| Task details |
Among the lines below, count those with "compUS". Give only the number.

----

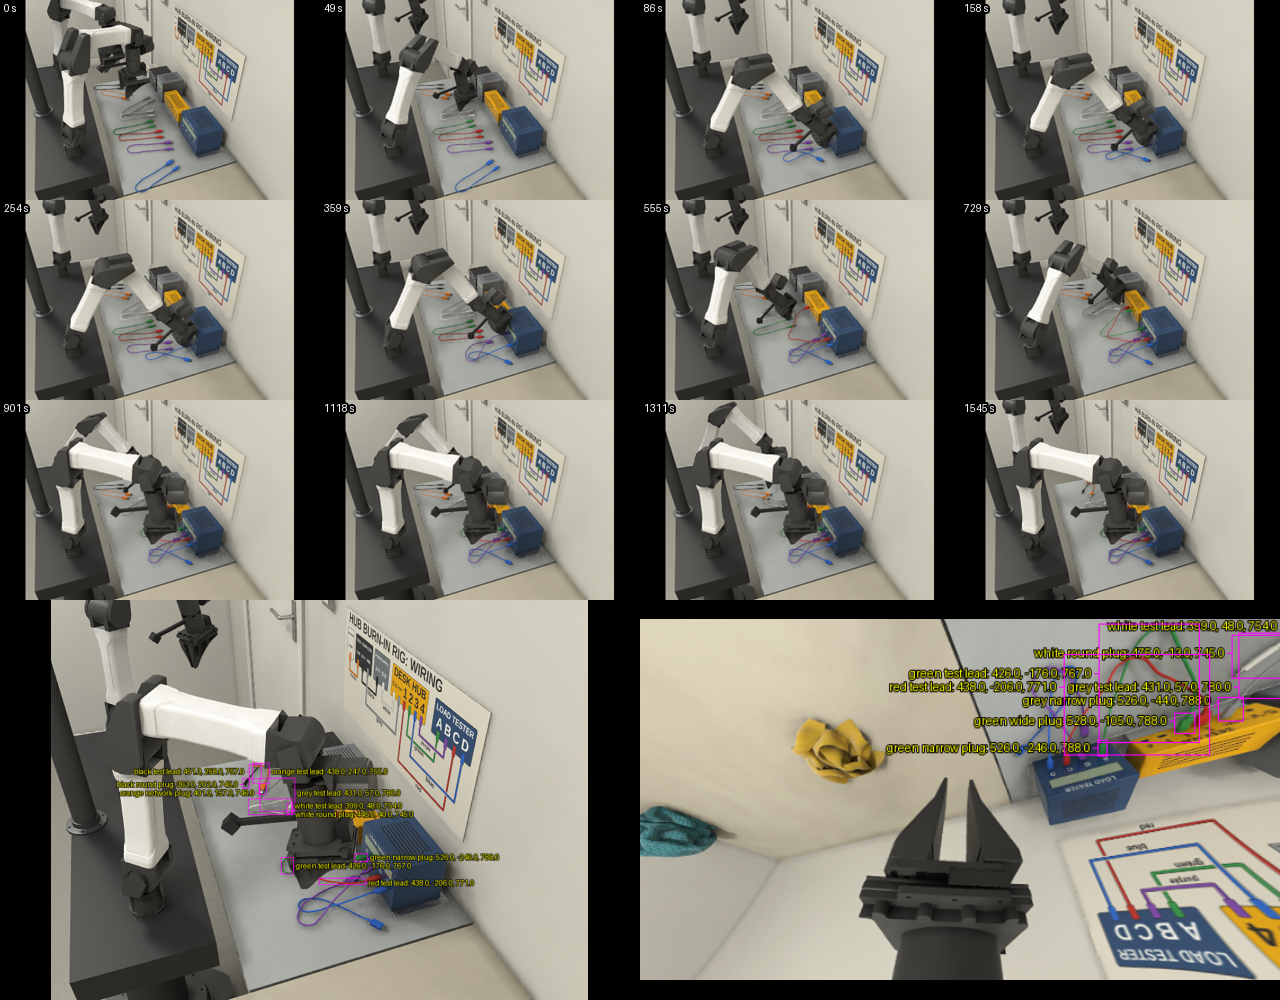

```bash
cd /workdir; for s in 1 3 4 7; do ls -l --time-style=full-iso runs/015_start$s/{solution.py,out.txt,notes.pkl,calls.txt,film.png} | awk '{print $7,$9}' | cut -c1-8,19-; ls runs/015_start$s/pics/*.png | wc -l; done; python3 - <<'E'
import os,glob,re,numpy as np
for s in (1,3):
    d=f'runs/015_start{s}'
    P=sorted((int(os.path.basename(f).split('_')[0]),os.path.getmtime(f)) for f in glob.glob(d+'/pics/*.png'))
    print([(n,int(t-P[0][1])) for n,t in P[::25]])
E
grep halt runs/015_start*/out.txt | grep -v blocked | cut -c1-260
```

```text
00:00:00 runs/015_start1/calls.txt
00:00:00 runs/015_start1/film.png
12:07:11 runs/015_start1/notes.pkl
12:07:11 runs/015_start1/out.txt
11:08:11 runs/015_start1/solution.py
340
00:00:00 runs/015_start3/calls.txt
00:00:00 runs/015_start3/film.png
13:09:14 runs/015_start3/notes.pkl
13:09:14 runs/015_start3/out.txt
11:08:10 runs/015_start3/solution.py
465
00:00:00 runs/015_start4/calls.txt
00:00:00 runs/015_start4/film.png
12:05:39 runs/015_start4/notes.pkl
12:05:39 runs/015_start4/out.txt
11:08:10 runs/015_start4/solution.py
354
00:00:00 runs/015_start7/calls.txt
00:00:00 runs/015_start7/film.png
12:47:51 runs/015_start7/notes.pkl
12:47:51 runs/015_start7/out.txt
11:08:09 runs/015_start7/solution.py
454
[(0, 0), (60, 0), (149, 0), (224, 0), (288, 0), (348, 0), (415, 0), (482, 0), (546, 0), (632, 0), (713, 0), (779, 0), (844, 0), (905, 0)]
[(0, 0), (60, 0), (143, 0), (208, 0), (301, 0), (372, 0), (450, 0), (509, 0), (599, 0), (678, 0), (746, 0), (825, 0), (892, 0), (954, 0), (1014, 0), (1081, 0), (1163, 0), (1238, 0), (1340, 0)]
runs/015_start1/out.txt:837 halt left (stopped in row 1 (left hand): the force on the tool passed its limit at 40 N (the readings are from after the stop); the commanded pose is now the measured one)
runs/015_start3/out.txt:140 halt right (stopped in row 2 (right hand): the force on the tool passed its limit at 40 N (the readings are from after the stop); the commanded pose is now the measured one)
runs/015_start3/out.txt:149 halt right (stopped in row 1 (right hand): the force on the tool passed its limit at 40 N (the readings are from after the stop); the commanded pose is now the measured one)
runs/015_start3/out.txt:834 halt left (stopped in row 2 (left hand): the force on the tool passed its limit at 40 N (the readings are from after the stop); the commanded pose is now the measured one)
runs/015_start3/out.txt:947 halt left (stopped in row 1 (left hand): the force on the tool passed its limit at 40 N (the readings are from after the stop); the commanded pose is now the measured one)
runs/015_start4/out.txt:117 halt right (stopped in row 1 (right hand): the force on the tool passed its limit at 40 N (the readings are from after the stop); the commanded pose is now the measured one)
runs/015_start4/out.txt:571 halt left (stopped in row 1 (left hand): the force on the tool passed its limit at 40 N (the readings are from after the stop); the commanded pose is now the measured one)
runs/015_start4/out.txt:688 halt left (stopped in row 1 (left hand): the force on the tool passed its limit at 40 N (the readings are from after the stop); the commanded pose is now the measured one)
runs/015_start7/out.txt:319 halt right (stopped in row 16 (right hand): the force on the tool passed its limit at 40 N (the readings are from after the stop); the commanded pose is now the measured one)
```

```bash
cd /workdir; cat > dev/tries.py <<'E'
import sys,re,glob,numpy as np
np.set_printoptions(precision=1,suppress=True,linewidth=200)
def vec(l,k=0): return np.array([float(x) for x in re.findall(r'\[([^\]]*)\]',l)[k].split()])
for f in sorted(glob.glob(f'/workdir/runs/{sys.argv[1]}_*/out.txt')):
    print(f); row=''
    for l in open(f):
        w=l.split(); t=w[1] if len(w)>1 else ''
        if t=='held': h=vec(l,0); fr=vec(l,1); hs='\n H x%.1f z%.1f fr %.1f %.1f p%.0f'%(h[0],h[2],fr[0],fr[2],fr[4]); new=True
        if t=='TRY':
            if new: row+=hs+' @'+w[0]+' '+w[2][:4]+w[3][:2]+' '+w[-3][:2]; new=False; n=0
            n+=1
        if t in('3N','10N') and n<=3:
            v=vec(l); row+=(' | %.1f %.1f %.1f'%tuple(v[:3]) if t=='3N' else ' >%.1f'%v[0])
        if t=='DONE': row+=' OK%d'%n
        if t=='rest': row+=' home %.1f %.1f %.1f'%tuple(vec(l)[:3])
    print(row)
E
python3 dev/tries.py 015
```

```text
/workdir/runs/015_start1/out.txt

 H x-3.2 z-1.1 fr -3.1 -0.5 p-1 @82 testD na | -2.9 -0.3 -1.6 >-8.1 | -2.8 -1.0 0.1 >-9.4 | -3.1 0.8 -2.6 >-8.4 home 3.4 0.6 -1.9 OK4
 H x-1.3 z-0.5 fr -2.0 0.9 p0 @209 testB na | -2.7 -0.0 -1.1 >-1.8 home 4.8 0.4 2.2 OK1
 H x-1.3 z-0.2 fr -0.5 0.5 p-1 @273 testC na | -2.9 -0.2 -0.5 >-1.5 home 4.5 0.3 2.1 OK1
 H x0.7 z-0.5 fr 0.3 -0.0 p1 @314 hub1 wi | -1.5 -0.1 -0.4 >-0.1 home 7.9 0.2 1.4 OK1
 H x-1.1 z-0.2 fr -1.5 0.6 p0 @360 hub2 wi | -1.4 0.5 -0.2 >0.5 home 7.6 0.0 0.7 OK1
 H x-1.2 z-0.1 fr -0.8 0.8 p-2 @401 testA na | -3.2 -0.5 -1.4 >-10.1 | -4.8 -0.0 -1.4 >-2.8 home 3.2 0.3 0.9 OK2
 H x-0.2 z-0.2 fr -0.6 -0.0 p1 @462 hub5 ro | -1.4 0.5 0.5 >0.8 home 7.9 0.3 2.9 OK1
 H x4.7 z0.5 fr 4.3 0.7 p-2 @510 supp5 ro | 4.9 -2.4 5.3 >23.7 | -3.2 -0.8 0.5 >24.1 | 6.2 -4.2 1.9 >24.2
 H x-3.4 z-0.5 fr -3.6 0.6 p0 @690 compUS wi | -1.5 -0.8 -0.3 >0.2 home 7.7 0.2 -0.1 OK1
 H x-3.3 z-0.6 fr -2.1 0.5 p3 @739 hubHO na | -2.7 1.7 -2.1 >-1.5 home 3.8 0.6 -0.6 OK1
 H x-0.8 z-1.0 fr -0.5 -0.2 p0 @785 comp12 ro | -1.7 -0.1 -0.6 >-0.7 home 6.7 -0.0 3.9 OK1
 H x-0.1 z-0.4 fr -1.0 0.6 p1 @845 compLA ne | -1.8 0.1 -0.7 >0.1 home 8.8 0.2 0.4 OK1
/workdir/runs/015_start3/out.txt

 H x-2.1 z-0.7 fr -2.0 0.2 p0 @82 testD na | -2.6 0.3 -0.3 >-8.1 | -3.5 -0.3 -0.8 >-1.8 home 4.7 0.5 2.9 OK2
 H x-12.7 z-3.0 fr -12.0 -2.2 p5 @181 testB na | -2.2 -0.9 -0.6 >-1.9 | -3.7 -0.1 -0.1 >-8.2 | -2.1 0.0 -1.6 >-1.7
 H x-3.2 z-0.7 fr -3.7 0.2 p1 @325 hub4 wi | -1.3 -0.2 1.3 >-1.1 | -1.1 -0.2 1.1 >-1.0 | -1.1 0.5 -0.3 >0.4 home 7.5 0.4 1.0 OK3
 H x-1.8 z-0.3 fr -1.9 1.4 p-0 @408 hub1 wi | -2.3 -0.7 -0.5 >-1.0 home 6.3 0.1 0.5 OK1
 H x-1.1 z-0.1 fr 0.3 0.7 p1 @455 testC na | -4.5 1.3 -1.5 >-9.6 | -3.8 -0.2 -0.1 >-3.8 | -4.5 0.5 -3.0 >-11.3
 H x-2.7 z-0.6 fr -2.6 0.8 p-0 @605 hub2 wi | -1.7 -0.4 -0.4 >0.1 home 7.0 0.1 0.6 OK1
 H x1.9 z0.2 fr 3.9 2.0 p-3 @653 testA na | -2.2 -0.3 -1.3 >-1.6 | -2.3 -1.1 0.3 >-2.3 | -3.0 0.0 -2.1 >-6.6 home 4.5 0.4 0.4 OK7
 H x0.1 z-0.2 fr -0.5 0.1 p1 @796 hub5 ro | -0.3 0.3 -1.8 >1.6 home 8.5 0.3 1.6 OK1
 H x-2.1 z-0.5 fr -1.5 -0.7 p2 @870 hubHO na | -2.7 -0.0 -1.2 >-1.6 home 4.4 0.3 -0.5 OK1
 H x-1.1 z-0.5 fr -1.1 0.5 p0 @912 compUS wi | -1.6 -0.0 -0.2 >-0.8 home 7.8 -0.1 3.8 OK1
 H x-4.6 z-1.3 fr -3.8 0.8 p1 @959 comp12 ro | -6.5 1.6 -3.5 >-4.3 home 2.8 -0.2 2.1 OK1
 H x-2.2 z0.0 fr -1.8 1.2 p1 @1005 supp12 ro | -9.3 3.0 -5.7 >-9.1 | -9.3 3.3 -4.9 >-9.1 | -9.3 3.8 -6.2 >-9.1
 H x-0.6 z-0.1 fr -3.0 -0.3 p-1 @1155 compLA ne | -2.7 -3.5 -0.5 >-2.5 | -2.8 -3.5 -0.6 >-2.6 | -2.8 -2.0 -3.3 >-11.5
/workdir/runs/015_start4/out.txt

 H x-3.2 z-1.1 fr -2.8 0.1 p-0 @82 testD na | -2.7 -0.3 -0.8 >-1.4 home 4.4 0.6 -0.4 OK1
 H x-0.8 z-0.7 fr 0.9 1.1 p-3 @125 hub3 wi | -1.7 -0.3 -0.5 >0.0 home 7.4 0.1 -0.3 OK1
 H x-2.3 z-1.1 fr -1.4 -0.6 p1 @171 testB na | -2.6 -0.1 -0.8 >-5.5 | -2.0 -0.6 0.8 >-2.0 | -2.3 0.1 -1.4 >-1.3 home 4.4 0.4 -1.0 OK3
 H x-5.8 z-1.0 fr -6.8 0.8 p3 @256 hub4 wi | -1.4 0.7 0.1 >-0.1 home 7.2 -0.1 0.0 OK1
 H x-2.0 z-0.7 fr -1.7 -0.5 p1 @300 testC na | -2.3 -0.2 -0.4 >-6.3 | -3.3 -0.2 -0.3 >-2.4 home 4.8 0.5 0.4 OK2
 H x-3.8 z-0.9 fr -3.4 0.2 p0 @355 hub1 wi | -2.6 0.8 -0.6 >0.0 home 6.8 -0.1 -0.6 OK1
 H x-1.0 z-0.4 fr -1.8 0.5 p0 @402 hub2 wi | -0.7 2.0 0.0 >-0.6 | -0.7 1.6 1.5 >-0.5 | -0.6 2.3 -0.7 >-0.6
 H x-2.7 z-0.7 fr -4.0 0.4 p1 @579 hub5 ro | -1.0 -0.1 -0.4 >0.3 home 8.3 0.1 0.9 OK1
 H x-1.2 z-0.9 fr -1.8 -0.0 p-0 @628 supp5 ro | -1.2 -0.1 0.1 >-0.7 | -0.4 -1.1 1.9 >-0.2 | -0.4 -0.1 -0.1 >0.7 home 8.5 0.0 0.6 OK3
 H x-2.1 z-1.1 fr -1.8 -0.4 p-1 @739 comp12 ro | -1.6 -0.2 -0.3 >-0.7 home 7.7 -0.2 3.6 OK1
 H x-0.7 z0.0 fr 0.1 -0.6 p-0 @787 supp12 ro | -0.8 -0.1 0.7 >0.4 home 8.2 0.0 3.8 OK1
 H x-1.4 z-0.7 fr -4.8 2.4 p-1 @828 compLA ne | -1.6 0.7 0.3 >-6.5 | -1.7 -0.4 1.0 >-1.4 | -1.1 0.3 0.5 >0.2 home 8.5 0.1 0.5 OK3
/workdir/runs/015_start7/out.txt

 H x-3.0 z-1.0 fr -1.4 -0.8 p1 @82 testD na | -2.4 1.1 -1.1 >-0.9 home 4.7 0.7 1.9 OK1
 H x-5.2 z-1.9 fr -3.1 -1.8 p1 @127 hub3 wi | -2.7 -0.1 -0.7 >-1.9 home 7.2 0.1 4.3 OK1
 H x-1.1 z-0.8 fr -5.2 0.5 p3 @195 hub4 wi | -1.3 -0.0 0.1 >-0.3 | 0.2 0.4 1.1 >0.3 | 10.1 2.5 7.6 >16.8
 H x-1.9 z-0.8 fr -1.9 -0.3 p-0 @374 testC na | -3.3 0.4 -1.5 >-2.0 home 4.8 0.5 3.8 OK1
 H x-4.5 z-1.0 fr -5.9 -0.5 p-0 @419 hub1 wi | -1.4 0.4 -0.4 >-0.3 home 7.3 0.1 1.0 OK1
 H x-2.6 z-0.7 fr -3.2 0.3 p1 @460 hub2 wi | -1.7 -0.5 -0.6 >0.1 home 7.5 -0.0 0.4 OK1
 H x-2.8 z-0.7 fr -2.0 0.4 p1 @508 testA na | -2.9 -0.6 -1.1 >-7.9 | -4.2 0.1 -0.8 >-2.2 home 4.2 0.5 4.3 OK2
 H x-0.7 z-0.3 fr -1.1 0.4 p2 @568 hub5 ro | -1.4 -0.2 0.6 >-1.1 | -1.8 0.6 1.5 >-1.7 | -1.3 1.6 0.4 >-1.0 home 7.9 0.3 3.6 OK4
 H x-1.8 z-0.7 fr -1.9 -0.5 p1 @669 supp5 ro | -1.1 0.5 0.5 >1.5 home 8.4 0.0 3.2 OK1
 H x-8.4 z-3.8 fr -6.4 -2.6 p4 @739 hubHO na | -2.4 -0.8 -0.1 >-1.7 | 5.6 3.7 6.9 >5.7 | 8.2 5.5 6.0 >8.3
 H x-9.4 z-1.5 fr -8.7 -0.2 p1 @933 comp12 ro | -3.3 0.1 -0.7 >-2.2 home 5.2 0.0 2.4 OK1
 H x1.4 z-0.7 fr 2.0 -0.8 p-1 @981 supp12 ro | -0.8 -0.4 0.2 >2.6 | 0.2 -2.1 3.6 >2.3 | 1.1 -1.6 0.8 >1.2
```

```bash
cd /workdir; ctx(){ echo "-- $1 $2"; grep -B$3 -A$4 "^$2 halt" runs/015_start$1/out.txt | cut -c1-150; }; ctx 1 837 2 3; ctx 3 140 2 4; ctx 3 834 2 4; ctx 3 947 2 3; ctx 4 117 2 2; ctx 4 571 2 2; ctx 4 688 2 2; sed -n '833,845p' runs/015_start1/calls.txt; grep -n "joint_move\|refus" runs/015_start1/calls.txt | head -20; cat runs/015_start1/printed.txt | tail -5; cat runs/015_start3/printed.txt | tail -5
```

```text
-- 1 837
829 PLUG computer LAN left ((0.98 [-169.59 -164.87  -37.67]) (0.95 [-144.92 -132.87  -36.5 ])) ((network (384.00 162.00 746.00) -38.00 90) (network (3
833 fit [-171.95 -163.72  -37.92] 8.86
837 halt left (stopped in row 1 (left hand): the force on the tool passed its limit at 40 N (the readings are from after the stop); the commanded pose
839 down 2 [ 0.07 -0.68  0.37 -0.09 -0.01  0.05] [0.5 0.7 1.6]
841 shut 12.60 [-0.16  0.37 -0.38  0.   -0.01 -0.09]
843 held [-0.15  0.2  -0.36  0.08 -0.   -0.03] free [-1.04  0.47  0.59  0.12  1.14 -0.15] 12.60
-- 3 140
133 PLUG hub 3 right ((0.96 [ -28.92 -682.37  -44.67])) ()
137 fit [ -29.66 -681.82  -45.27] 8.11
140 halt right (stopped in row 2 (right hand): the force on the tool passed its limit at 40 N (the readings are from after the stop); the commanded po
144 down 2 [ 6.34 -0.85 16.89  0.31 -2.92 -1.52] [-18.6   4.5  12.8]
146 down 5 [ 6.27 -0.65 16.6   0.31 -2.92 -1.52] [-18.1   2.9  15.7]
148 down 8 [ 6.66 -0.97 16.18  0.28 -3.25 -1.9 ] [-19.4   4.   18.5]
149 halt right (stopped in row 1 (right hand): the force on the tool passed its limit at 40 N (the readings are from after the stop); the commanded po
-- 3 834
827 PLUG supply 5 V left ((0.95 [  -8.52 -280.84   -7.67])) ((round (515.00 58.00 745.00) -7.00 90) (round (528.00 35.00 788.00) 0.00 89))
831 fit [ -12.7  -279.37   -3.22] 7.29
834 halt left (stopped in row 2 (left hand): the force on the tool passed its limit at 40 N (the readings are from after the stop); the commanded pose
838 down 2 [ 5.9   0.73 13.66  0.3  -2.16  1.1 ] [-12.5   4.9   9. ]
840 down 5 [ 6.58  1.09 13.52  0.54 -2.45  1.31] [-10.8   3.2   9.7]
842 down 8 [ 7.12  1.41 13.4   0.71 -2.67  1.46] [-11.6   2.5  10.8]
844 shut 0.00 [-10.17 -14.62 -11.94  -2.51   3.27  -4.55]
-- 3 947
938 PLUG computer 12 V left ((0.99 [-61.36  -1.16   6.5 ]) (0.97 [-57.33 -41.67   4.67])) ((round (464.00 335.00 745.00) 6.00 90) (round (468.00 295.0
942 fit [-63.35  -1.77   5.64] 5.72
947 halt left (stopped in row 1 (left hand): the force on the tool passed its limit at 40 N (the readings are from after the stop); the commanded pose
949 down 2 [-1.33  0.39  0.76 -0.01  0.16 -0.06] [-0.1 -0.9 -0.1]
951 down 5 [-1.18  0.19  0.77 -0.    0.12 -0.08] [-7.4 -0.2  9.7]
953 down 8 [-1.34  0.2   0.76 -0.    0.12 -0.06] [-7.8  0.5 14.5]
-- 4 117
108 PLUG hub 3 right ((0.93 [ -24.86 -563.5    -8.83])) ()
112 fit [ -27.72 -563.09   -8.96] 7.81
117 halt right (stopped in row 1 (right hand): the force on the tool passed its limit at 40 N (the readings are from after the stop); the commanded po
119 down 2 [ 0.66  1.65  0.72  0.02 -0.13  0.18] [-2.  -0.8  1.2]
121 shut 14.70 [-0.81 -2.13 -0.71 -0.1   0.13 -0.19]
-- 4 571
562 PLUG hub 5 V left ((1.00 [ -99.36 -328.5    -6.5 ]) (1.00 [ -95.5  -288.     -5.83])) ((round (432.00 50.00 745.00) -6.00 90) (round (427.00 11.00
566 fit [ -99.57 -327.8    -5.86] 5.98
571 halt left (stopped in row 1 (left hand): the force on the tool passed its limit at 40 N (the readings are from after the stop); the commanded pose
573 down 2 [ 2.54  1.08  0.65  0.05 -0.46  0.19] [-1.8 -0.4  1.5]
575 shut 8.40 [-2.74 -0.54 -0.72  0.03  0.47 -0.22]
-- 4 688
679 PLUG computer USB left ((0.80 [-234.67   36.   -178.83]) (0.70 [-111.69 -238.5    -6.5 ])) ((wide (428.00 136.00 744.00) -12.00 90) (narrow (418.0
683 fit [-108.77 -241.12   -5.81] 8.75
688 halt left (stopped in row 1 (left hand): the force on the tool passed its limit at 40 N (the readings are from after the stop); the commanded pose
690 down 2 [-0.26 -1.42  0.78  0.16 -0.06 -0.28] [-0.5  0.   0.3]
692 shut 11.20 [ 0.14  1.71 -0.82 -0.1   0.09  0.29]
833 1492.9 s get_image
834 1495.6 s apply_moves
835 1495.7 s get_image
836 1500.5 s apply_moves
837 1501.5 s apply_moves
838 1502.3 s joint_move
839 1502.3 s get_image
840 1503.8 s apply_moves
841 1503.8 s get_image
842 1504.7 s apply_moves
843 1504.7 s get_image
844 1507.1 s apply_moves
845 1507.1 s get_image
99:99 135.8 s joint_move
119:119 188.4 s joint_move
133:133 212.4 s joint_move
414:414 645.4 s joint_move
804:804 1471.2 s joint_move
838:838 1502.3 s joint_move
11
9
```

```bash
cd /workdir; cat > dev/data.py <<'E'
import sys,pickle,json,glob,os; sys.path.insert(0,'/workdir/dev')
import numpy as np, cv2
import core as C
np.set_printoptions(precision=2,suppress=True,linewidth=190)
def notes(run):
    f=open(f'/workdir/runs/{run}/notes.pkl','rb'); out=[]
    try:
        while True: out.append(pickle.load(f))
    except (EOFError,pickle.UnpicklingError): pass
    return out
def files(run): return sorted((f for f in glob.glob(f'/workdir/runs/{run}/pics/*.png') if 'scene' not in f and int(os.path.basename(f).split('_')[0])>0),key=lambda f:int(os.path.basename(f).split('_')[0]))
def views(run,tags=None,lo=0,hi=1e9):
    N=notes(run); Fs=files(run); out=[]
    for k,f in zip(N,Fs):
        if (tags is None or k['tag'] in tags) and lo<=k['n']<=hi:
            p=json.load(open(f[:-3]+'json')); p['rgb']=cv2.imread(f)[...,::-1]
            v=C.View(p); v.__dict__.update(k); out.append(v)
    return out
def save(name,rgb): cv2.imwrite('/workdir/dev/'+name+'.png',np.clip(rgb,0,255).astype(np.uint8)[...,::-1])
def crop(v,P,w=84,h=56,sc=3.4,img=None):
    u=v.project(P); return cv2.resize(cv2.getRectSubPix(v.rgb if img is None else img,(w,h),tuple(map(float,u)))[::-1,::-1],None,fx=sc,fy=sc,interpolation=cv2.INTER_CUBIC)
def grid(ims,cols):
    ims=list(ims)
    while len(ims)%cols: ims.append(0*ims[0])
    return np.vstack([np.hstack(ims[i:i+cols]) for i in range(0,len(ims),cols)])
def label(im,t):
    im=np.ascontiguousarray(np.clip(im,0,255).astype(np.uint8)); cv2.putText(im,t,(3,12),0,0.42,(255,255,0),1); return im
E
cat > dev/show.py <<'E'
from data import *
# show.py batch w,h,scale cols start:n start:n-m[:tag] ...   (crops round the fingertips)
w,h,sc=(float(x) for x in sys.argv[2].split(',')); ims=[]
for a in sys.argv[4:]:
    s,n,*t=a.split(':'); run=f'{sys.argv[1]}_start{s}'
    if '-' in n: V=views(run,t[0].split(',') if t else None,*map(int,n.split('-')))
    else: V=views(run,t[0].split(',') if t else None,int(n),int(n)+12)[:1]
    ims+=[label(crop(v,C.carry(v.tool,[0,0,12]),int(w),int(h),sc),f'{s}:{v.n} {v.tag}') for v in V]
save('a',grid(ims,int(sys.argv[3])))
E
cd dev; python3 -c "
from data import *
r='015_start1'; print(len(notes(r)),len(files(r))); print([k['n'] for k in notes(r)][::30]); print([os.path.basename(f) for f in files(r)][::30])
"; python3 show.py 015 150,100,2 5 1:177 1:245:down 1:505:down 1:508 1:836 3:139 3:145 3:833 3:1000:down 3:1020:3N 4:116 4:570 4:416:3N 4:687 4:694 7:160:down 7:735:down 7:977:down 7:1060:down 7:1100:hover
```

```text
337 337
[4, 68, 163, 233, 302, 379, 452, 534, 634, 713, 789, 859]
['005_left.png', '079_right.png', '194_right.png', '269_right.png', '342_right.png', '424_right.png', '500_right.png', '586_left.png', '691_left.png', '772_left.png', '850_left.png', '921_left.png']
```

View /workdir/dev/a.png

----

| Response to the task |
2